Was brauchen Unternehmen, um KI wirklich produktiv zu nutzen?
Drei Faktoren sind entscheidend: erstens eine saubere, strukturierte Datenbasis, zweitens Mitarbeitende mit dem nötigen Wissen, KI-Outputs zu bewerten und in Prozesse einzubetten, und drittens ein klares Commitment des Managements, KI nicht als Pilotprojekt zu betreiben, sondern als Teil der operativen Strategie. Unternehmen wie Bosch oder Siemens zeigen, dass systematischer Kompetenzaufbau dabei der entscheidende Hebel ist.

Ist der KI-Hype eine Blase?
Nicht zwangsläufig. Die Technologie hat reales Potenzial – das belegen konkrete Anwendungen in der Fertigungs- und Prozessoptimierung.

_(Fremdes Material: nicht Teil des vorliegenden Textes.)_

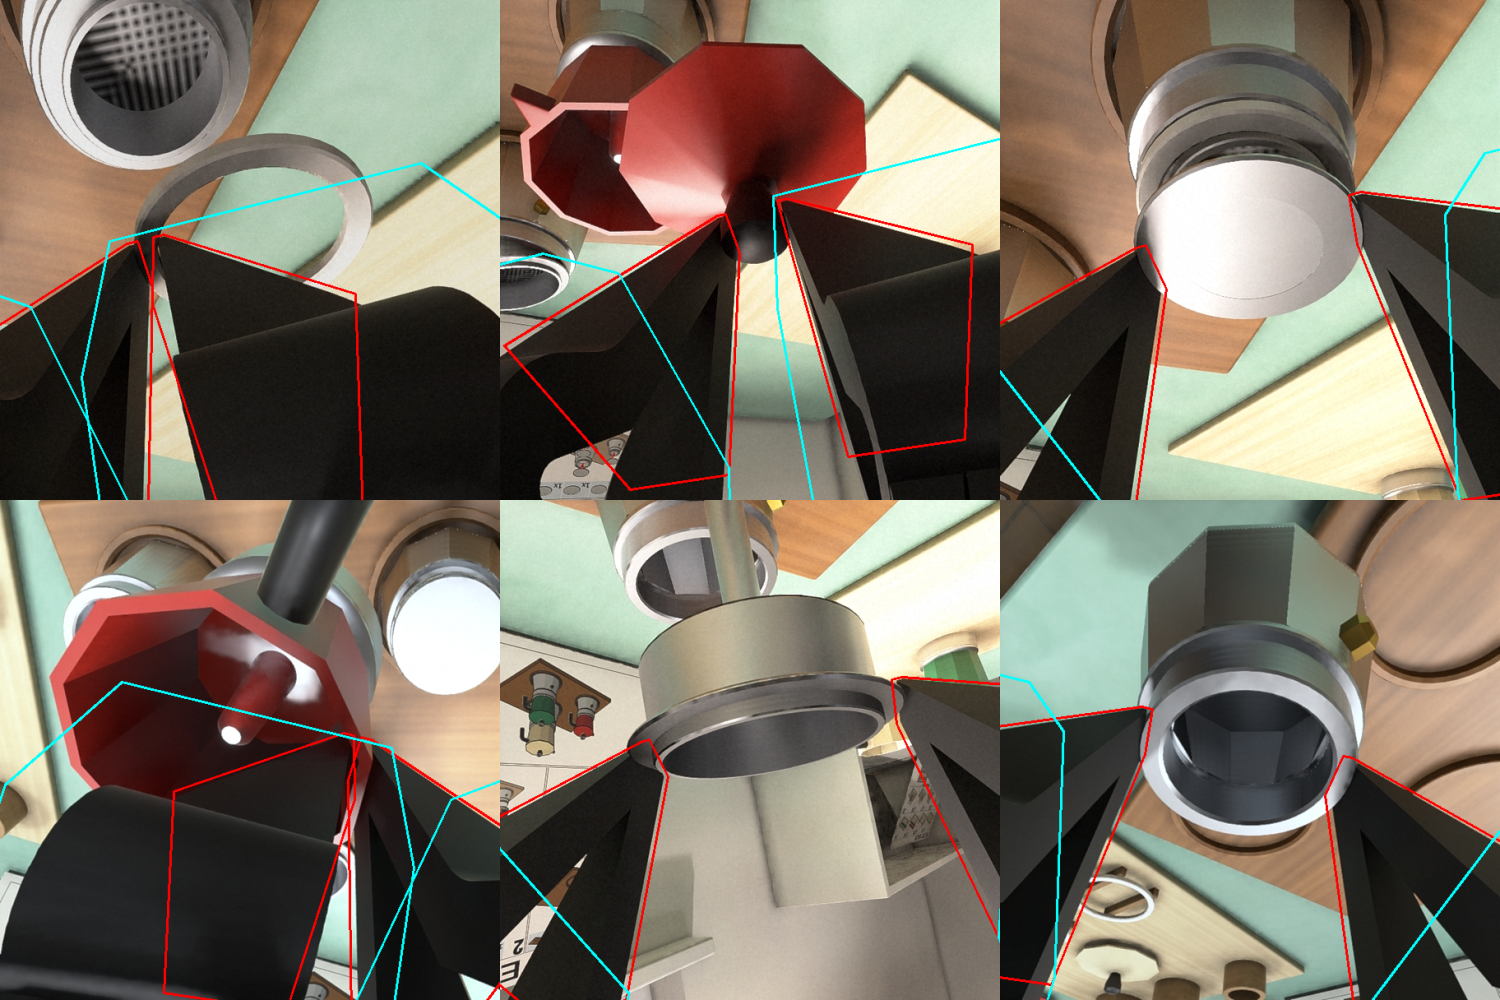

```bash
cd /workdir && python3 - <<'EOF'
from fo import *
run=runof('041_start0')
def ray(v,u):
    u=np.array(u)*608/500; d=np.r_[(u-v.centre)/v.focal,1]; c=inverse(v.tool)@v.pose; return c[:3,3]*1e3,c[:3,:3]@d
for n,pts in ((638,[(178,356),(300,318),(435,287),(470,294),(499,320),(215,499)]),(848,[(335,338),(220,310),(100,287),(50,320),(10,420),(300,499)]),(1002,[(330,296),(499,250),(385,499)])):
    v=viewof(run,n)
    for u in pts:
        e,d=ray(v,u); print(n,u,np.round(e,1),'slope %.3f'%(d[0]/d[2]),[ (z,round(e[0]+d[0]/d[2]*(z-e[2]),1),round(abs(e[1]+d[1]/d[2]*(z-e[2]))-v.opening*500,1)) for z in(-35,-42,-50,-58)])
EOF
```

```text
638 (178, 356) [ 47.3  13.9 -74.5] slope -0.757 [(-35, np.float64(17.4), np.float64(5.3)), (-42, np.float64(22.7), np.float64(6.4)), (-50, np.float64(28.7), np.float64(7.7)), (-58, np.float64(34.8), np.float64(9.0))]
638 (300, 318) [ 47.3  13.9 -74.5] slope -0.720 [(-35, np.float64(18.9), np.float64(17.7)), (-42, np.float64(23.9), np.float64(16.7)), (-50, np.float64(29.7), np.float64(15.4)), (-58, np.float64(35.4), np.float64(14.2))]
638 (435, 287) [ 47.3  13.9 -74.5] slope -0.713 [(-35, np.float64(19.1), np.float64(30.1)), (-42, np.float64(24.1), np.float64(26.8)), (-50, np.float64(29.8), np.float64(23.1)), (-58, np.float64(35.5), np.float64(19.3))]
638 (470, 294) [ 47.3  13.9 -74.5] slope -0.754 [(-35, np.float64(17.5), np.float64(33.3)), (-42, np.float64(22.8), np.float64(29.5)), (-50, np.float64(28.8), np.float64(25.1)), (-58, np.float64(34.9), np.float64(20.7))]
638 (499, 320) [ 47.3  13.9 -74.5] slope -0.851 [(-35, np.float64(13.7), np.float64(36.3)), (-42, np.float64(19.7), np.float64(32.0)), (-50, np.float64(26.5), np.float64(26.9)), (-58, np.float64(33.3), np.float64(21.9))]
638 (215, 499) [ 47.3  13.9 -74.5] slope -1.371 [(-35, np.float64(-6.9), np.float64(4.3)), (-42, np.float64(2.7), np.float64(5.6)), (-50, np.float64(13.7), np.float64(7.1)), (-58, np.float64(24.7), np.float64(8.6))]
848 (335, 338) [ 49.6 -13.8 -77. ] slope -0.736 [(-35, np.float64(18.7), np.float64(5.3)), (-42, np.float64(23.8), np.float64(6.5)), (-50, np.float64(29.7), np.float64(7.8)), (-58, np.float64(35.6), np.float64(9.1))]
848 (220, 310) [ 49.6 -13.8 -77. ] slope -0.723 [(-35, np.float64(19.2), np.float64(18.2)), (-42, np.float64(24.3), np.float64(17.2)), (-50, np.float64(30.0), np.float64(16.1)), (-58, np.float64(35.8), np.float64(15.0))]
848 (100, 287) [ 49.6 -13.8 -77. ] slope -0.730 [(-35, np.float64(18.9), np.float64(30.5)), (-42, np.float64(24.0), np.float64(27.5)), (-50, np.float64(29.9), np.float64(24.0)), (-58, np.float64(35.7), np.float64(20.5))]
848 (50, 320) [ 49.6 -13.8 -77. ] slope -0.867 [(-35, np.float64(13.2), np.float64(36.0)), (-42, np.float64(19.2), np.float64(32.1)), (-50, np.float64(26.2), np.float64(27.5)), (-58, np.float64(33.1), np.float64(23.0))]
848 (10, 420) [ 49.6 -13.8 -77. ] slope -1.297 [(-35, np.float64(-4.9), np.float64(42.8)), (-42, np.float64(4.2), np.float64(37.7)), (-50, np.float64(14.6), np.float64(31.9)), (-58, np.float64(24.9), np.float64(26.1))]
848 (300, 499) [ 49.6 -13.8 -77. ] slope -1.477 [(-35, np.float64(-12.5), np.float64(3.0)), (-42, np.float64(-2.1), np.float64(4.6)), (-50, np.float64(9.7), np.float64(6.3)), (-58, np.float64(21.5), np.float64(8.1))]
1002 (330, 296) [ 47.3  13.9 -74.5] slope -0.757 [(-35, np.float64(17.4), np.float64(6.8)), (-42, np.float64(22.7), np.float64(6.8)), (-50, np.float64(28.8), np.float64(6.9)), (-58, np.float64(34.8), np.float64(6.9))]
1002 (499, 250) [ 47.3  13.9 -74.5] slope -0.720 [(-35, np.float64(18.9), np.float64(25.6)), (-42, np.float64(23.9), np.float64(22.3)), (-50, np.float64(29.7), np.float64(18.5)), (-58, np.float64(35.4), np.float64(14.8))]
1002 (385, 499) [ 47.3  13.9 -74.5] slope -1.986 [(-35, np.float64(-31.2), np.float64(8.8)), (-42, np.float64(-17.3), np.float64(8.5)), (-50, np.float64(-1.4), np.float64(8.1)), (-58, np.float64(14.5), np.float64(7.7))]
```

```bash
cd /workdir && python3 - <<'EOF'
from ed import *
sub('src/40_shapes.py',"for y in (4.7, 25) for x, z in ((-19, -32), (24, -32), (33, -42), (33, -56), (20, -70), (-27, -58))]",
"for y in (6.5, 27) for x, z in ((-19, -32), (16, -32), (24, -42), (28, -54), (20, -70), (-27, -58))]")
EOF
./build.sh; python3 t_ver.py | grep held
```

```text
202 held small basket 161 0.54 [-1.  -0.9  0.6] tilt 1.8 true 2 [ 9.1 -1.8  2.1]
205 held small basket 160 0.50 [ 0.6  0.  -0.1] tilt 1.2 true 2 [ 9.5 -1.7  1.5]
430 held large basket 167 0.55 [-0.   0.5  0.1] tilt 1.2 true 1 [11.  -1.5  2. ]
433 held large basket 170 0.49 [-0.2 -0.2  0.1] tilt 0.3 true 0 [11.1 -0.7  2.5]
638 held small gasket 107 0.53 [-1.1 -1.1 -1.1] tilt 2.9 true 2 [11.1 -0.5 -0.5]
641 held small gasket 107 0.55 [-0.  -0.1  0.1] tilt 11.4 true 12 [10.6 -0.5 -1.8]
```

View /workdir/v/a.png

Was übertrieben ist, sind die kurzfristigen Ertragserwartungen. Der Abstand zwischen Investition und messbarem Ergebnis ist größer als erhofft. Das ist kein Zeichen des Scheiterns, sondern ein typisches Muster beim Einsatz transformativer Technologien – bekannt aus der Einführung von Computer und Internet.